With respect to safe harbours, the following solutions have been proposed by OECD:

  • Introduction of the Simplified ETR Safe Harbour - this is a permanent safe harbour under which the effective tax rate (both qualified income and qualified tax) is calculated using simplified data derived from the group’s financial statements, subject to only a limited number of adjustments (as opposed to the numerous adjustments required under the standard Pillar 2 rules). If the ETR calculated in this simplified manner exceeds 15%, the top‑up tax is deemed to be zero, and the group is not required to perform the complex qualified income and qualified tax calculations otherwise mandated by Pillar 2.
  • Extension of the Transitional CbCR Safe Harbour - under the existing rules, the transitional CbCR safe harbour was only available up to fiscal year 2026. The Side‑by‑Side Package extends its availability to fiscal year 2027. This extension is intended to facilitate a smooth transition to the Simplified ETR Safe Harbour. During the period in which both safe harbours apply, groups will be able to choose whether to rely on the transitional CbCR safe harbour or the Simplified ETR Safe Harbour.
  • Introduction of the Substance‑Based Tax Incentives (SBTI) Safe Harbour - this new safe harbour allows, for ETR calculation purposes, an increase in the amount of covered taxes (and thus the ETR) by the lower of: (i) Qualified Tax Incentives (QTI), or (ii) the so‑called Substance Cap. Until now, tax incentives, reliefs and credits generally worsened the position of capital groups under Pillar 2, as they reduced taxes and could therefore lower the ETR below the 15% threshold. This is now set to change through the introduction of QTIs. QTIs are local tax incentives calculated as a direct function of the taxpayer’s real economic presence in a given jurisdiction, i.e. based on incurred investment expenditure (a good example being the Polish R&D relief) or on the volume of production (e.g. energy generation).
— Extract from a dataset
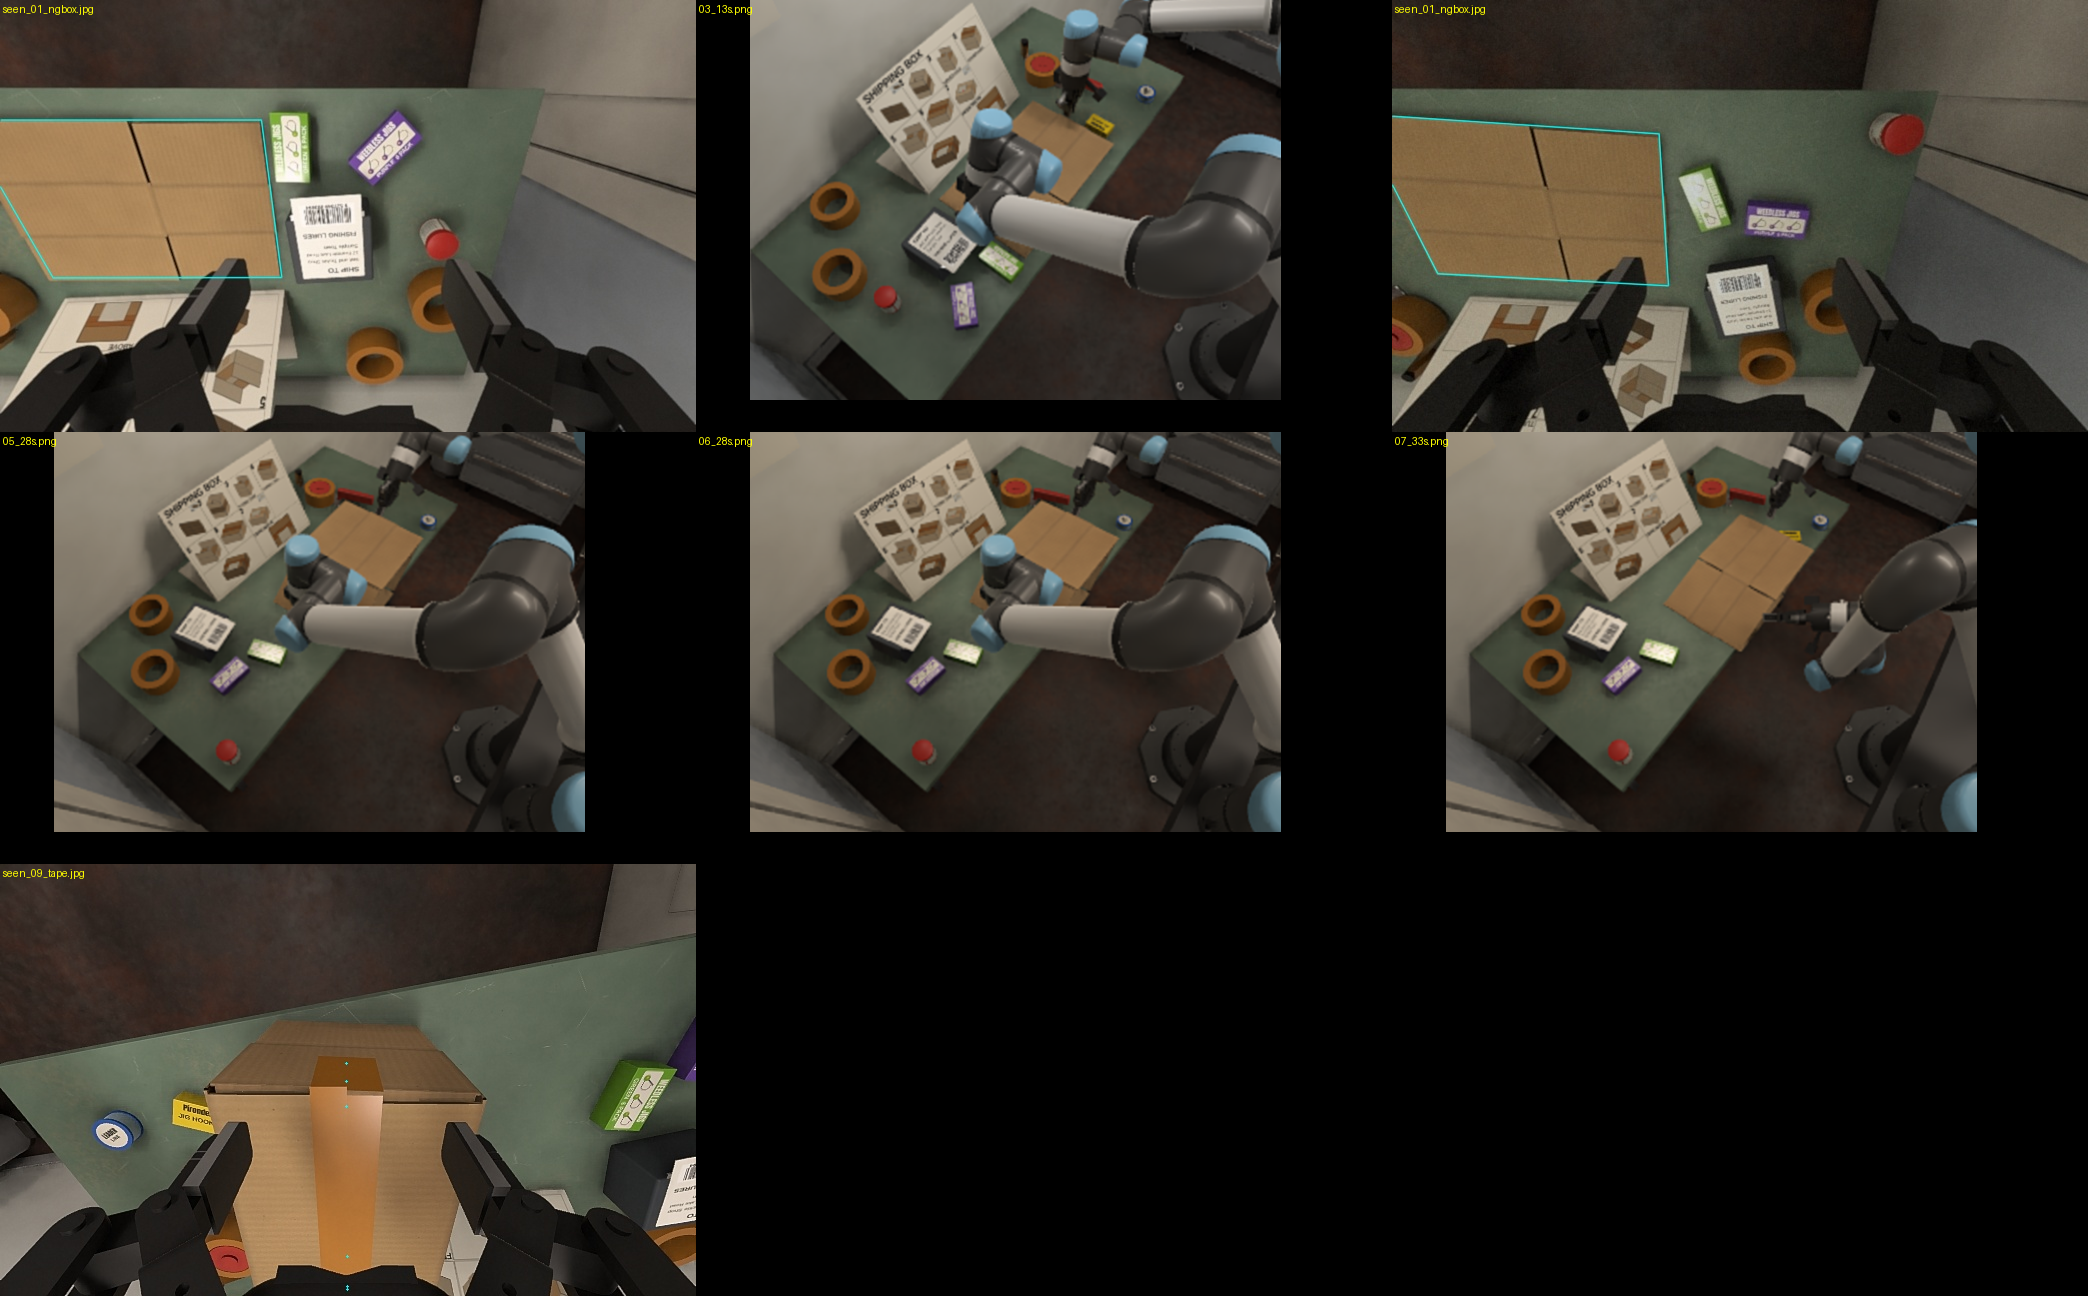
QTIs do not include grants or subsidies awarded at the discretion of tax authorities. At the same time, the OECD sought to prevent situations in which substantial tax incentives would not be aligned with the taxpayer’s actual economic substance in a given jurisdiction. Therefore, a limiting mechanism — the Substance Cap — has also been introduced, calculated as a specified percentage of payroll costs or the value of tangible assets located in the jurisdiction.

As can be seen, the introduced solutions go far beyond merely cosmetic changes and result in material and tangible modifications to the Pillar 2 taxation framework. They will be of particular interest to Polish entities that form part of U.S. capital groups and entities benefiting from tax preferences in Poland (tax reliefs, tax exemptions, and corporate income tax preferences), but they also include proposals that may prove relevant to all taxpayers within the scope of Pillar 2, especially due to the envisaged calculation simplifications. The next step now lies with the Polish legislator.